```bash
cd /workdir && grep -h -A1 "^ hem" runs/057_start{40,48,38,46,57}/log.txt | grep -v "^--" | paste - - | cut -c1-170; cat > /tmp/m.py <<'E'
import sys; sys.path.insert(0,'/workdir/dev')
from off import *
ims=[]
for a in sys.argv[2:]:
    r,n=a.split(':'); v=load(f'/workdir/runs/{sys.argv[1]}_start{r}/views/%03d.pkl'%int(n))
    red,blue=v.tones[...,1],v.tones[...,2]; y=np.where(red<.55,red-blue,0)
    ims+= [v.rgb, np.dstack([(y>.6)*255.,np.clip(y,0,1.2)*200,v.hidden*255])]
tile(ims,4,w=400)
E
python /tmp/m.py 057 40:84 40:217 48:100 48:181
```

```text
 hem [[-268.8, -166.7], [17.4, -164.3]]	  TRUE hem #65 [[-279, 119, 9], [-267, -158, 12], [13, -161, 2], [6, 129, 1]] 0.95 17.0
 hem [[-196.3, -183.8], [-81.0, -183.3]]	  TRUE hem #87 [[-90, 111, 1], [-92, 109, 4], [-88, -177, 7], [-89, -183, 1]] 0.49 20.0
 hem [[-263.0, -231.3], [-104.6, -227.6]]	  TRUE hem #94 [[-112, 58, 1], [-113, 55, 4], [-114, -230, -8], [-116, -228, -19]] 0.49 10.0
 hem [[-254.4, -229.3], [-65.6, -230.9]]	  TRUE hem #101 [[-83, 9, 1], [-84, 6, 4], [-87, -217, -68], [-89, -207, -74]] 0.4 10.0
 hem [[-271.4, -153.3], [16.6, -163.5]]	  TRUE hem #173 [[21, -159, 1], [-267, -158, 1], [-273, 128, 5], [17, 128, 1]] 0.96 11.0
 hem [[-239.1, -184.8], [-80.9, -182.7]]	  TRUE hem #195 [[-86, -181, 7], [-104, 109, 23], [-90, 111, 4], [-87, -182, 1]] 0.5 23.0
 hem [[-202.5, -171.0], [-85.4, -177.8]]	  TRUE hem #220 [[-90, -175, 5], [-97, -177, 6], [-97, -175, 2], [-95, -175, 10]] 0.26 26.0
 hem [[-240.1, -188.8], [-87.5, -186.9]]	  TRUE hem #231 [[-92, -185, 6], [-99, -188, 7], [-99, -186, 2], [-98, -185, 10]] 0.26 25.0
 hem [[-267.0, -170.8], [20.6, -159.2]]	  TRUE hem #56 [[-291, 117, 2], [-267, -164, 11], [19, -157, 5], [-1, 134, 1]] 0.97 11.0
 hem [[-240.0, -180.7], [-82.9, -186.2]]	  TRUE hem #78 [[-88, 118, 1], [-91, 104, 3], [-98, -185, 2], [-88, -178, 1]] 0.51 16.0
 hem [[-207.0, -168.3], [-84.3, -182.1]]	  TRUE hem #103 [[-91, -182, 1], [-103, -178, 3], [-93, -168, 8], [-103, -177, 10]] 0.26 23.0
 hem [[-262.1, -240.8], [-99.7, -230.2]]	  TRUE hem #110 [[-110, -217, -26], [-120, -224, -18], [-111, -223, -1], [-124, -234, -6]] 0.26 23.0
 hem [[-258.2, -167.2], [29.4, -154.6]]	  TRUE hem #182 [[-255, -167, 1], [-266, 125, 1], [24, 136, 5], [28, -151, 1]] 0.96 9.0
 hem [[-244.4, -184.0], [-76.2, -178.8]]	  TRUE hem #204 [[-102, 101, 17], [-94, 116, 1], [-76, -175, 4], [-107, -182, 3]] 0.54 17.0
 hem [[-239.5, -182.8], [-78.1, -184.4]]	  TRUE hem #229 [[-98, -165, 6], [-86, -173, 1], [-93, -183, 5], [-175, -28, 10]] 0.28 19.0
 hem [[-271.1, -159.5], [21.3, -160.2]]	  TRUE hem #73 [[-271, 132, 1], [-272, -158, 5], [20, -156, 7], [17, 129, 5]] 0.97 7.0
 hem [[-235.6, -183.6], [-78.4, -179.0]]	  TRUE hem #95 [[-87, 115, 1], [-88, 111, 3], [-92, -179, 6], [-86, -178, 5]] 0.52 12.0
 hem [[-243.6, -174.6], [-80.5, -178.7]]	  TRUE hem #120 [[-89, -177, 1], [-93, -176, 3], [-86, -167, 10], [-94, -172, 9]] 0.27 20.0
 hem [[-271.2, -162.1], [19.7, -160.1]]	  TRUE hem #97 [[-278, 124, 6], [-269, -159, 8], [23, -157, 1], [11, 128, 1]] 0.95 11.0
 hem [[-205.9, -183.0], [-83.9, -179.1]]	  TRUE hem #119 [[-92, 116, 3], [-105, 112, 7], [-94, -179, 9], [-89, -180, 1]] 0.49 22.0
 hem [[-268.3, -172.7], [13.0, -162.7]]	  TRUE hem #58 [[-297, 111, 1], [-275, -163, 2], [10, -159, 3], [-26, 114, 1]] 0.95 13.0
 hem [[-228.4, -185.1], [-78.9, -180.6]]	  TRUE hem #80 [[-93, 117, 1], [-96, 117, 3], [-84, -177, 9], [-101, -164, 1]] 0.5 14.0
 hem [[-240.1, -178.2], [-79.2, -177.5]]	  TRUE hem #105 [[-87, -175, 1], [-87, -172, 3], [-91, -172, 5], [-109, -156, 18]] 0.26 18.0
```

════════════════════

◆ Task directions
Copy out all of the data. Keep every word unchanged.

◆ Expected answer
```bash
cd /workdir && grep -h -A1 "^ hem" runs/057_start{40,48,38,46,57}/log.txt | grep -v "^--" | paste - - | cut -c1-170; cat > /tmp/m.py <<'E'
import sys; sys.path.insert(0,'/workdir/dev')
from off import *
ims=[]
for a in sys.argv[2:]:
    r,n=a.split(':'); v=load(f'/workdir/runs/{sys.argv[1]}_start{r}/views/%03d.pkl'%int(n))
    red,blue=v.tones[...,1],v.tones[...,2]; y=np.where(red<.55,red-blue,0)
    ims+= [v.rgb, np.dstack([(y>.6)*255.,np.clip(y,0,1.2)*200,v.hidden*255])]
tile(ims,4,w=400)
E
python /tmp/m.py 057 40:84 40:217 48:100 48:181
```

```text
 hem [[-268.8, -166.7], [17.4, -164.3]]	  TRUE hem #65 [[-279, 119, 9], [-267, -158, 12], [13, -161, 2], [6, 129, 1]] 0.95 17.0
 hem [[-196.3, -183.8], [-81.0, -183.3]]	  TRUE hem #87 [[-90, 111, 1], [-92, 109, 4], [-88, -177, 7], [-89, -183, 1]] 0.49 20.0
 hem [[-263.0, -231.3], [-104.6, -227.6]]	  TRUE hem #94 [[-112, 58, 1], [-113, 55, 4], [-114, -230, -8], [-116, -228, -19]] 0.49 10.0
 hem [[-254.4, -229.3], [-65.6, -230.9]]	  TRUE hem #101 [[-83, 9, 1], [-84, 6, 4], [-87, -217, -68], [-89, -207, -74]] 0.4 10.0
 hem [[-271.4, -153.3], [16.6, -163.5]]	  TRUE hem #173 [[21, -159, 1], [-267, -158, 1], [-273, 128, 5], [17, 128, 1]] 0.96 11.0
 hem [[-239.1, -184.8], [-80.9, -182.7]]	  TRUE hem #195 [[-86, -181, 7], [-104, 109, 23], [-90, 111, 4], [-87, -182, 1]] 0.5 23.0
 hem [[-202.5, -171.0], [-85.4, -177.8]]	  TRUE hem #220 [[-90, -175, 5], [-97, -177, 6], [-97, -175, 2], [-95, -175, 10]] 0.26 26.0
 hem [[-240.1, -188.8], [-87.5, -186.9]]	  TRUE hem #231 [[-92, -185, 6], [-99, -188, 7], [-99, -186, 2], [-98, -185, 10]] 0.26 25.0
 hem [[-267.0, -170.8], [20.6, -159.2]]	  TRUE hem #56 [[-291, 117, 2], [-267, -164, 11], [19, -157, 5], [-1, 134, 1]] 0.97 11.0
 hem [[-240.0, -180.7], [-82.9, -186.2]]	  TRUE hem #78 [[-88, 118, 1], [-91, 104, 3], [-98, -185, 2], [-88, -178, 1]] 0.51 16.0
 hem [[-207.0, -168.3], [-84.3, -182.1]]	  TRUE hem #103 [[-91, -182, 1], [-103, -178, 3], [-93, -168, 8], [-103, -177, 10]] 0.26 23.0
 hem [[-262.1, -240.8], [-99.7, -230.2]]	  TRUE hem #110 [[-110, -217, -26], [-120, -224, -18], [-111, -223, -1], [-124, -234, -6]] 0.26 23.0
 hem [[-258.2, -167.2], [29.4, -154.6]]	  TRUE hem #182 [[-255, -167, 1], [-266, 125, 1], [24, 136, 5], [28, -151, 1]] 0.96 9.0
 hem [[-244.4, -184.0], [-76.2, -178.8]]	  TRUE hem #204 [[-102, 101, 17], [-94, 116, 1], [-76, -175, 4], [-107, -182, 3]] 0.54 17.0
 hem [[-239.5, -182.8], [-78.1, -184.4]]	  TRUE hem #229 [[-98, -165, 6], [-86, -173, 1], [-93, -183, 5], [-175, -28, 10]] 0.28 19.0
 hem [[-271.1, -159.5], [21.3, -160.2]]	  TRUE hem #73 [[-271, 132, 1], [-272, -158, 5], [20, -156, 7], [17, 129, 5]] 0.97 7.0
 hem [[-235.6, -183.6], [-78.4, -179.0]]	  TRUE hem #95 [[-87, 115, 1], [-88, 111, 3], [-92, -179, 6], [-86, -178, 5]] 0.52 12.0
 hem [[-243.6, -174.6], [-80.5, -178.7]]	  TRUE hem #120 [[-89, -177, 1], [-93, -176, 3], [-86, -167, 10], [-94, -172, 9]] 0.27 20.0
 hem [[-271.2, -162.1], [19.7, -160.1]]	  TRUE hem #97 [[-278, 124, 6], [-269, -159, 8], [23, -157, 1], [11, 128, 1]] 0.95 11.0
 hem [[-205.9, -183.0], [-83.9, -179.1]]	  TRUE hem #119 [[-92, 116, 3], [-105, 112, 7], [-94, -179, 9], [-89, -180, 1]] 0.49 22.0
 hem [[-268.3, -172.7], [13.0, -162.7]]	  TRUE hem #58 [[-297, 111, 1], [-275, -163, 2], [10, -159, 3], [-26, 114, 1]] 0.95 13.0
 hem [[-228.4, -185.1], [-78.9, -180.6]]	  TRUE hem #80 [[-93, 117, 1], [-96, 117, 3], [-84, -177, 9], [-101, -164, 1]] 0.5 14.0
 hem [[-240.1, -178.2], [-79.2, -177.5]]	  TRUE hem #105 [[-87, -175, 1], [-87, -172, 3], [-91, -172, 5], [-109, -156, 18]] 0.26 18.0
```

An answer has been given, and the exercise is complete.